Brazzaville puts faith in AfCFTA platform
On Thursday, 4 September 2025, Algiers opened its doors to the fourth Intra-African Trade Fair, and Congo-Brazzaville made sure its flag was visible from the first minute.
Minister of State for Commerce, Alphonse Claude N’Silou, led the delegation on behalf of President Denis Sassou Nguesso, underscoring Brazzaville’s support for the African Continental Free Trade Area, better known by its French acronym ZLECAf.
The seven-day fair hosts more than 2,000 exhibitors, delegations from 140 countries and an expected 35,000 visitors, according to organiser Afreximbank, which projects up to 44 billion dollars in deals before the gates close on 10 September (Afreximbank press kit).
Why Algiers edition matters for Congo firms
Algeria is hosting the event for the first time, at the vast Pins Maritimes Exhibition Park, giving Central African businesses a rare Mediterranean showcase alongside heavyweights from Nigeria, Egypt and South Africa.
For Congolese exporters of timber, cocoa, palm derivatives and digital services, proximity to North African buyers means shorter shipping lines and lower logistics bills, a point Minister N’Silou highlighted in several sideline interviews broadcast on Télé Congo.
He noted that intra-African trade stands at only 15 percent of the continent’s overall exchanges, compared with more than 60 percent within Europe, and called the fair “an accelerator our small and medium enterprises cannot afford to miss”.
Several Pointe-Noire companies told our newsroom they plan to use the fair to negotiate joint-venture packaging units in Oran and Annaba, a move that could create new jobs once goods flow both ways across the Atlantic and Sahara corridors.
Debt relief gesture signals fresh momentum
During the opening ceremony at the Abdelatif Rahal International Conference Centre, Algerian President Abdelmadjid Tebboune announced the cancellation of 1.5 billion dollars in debts owed by 14 African nations, calling Africa “the world’s future continent”.
The statement drew applause from dignitaries including Tunisian President Kaïs Saied, Chadian leader Mahamat Idriss Déby Itno, Mauritanian President Mohamed Ould Cheikh El-Ghazouani and Libyan Presidential Council head Mohamed Younes El-Menfi.
Former Nigerian president Olusegun Obasanjo, who chairs the fair’s advisory board, later told reporters the gesture “sends a strong signal that intra-African solidarity is matching the ambitions of the AfCFTA” (local press pool).
Inside Minister N’Silou’s packed agenda
Upon arrival, the Congolese delegation was received by Algerian Commerce Minister Kamel Rezig before touring national pavilions covering agritech, creative industries and green energy.
Sources within the ministry say Brazzaville’s objective is to sign at least ten memorandum-of-understanding drafts, ranging from bulk rice procurement to the licensing of Congolese music on Maghreb streaming platforms.
A closed-door forum on trade finance gathered Afreximbank executives and Congo’s banking representatives to discuss a potential credit line tailored to SMEs, an idea officials describe as “promising but still under negotiation”.
Next steps for traders back home
Fair organisers provide a digital match-making platform allowing exhibitors to continue negotiations after September, a tool Ministry advisers intend to integrate into upcoming workshops in Brazzaville and Pointe-Noire.
The government also plans a follow-up roadshow to help provincial cooperatives meet export certification standards, ensuring that the opportunities discussed in Algiers translate into concrete orders and jobs.
As crowds file past colourful stands and business cards change hands, Minister N’Silou insists the real metric of success will be “containers on ships and money in the bank for our producers”, a sentiment echoed by young entrepreneurs buzzing through the halls.

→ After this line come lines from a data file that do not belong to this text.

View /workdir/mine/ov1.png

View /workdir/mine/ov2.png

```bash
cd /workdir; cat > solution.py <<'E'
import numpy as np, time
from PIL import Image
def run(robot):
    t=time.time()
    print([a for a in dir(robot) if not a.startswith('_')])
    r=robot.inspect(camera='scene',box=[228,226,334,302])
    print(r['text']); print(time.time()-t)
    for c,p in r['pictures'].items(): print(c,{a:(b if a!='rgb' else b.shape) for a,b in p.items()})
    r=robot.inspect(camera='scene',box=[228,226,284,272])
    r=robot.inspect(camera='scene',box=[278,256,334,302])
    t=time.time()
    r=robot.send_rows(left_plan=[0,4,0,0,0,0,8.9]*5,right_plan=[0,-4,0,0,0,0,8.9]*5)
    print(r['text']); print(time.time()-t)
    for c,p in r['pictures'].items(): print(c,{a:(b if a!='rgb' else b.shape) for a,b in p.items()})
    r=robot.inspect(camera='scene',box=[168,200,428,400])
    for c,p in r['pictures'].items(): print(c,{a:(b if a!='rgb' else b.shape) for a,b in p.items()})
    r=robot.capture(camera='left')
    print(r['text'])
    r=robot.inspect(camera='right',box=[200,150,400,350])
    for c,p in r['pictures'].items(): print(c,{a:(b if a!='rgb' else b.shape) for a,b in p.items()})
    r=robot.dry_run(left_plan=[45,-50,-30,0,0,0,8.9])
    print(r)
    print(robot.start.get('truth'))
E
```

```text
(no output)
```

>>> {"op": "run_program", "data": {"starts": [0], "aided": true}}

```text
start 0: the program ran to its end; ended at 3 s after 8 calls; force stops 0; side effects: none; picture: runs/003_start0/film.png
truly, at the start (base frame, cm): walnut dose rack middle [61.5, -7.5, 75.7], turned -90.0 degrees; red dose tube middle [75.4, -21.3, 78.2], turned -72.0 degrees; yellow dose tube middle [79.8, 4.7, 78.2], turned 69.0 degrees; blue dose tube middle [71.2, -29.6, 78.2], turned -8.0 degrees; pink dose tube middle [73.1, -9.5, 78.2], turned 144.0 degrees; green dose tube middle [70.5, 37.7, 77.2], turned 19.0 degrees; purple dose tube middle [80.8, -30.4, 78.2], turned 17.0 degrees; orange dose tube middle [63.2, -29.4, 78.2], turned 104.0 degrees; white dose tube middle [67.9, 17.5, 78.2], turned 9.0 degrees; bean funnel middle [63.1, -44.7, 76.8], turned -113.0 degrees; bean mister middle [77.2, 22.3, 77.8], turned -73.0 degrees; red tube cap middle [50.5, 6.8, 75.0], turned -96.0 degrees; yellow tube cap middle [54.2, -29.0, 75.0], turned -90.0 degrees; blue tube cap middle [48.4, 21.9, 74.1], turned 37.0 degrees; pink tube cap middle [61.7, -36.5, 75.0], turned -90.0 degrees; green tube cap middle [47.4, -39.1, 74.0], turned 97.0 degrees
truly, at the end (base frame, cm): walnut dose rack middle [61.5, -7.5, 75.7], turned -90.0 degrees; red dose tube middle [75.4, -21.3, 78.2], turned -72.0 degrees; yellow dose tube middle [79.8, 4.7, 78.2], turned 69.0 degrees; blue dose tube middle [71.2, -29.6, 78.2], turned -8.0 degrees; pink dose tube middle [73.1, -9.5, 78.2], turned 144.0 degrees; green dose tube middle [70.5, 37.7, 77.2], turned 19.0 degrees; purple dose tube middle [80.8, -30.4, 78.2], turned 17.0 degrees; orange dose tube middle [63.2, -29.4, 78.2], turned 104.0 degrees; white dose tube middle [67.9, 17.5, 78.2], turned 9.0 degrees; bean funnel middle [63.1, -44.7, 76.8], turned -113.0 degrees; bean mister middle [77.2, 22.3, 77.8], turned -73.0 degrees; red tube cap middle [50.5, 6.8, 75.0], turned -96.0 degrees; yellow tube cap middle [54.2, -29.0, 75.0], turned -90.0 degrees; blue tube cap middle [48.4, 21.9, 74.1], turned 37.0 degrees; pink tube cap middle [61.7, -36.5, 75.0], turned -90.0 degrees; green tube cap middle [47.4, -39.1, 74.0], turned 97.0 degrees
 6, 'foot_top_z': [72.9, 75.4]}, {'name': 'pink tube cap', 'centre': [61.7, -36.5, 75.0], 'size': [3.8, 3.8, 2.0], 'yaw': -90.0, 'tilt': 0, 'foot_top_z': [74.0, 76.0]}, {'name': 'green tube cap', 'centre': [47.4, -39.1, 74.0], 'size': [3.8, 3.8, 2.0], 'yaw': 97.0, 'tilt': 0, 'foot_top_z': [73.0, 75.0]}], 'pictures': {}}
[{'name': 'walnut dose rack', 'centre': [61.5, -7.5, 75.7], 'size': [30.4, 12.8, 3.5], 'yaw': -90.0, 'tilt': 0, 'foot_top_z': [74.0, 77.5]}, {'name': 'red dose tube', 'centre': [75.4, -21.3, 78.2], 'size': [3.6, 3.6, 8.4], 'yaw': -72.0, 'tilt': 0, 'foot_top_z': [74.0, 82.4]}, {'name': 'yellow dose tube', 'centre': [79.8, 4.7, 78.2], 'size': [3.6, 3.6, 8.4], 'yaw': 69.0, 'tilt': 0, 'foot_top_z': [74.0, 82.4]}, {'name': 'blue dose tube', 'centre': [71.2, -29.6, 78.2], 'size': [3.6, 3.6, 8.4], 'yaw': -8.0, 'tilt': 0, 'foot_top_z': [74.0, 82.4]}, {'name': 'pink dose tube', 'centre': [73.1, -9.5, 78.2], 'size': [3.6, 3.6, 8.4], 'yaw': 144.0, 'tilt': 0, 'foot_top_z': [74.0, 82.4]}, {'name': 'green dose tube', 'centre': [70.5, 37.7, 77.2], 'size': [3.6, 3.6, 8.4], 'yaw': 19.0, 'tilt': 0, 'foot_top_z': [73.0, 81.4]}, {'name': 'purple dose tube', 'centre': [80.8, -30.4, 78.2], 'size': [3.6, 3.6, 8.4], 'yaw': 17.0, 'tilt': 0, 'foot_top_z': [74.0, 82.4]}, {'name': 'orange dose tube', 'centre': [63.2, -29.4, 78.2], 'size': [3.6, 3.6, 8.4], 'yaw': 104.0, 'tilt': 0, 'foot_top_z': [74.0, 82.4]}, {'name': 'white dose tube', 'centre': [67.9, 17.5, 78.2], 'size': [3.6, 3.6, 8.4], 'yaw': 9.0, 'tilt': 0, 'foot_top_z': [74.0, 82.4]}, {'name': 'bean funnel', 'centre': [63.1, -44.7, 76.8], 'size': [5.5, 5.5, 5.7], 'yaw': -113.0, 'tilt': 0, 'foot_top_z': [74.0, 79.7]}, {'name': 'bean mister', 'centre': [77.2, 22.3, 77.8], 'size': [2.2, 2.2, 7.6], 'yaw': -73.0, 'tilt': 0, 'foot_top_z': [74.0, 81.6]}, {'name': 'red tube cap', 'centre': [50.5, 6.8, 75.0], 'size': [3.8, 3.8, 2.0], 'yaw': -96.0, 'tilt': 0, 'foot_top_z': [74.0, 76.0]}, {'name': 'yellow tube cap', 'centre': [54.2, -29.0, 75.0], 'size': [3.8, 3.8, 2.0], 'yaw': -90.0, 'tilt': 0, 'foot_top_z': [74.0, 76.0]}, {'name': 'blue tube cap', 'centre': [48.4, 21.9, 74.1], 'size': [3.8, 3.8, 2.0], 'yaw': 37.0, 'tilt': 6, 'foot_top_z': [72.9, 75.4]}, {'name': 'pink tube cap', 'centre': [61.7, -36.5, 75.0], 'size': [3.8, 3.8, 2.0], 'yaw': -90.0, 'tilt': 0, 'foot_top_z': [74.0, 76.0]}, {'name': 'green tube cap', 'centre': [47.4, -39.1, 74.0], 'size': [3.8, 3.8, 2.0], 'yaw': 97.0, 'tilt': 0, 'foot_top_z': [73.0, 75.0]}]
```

Regional partnerships and long-term vision
Congolese analysts stress that tapping North African ports could lower freight costs to European markets, indirectly boosting Brazzaville’s ambition to diversify away from crude oil revenue while aligning with the National Development Plan 2022-2026 championed by President Sassou-Nguesso.
Economic researcher Félicité Mabiala observes that trade fairs alone are not magic bullets but can “shorten the trust gap” between potential partners, especially when accompanied by transparent customs procedures and reliable energy supply at home.
Afreximbank’s latest report lists Congo among the ten Central African states poised to gain most from the AfCFTA if they upgrade rail links toward Gabon and Cameroon, a project already highlighted in the 2025 public-investment budget.
With the Algiers spotlight fixed on intra-African success stories, Brazzaville’s representatives aim to bring back both contracts and confidence, hoping the fair’s momentum will resonate in markets, classrooms and workshops across the republic.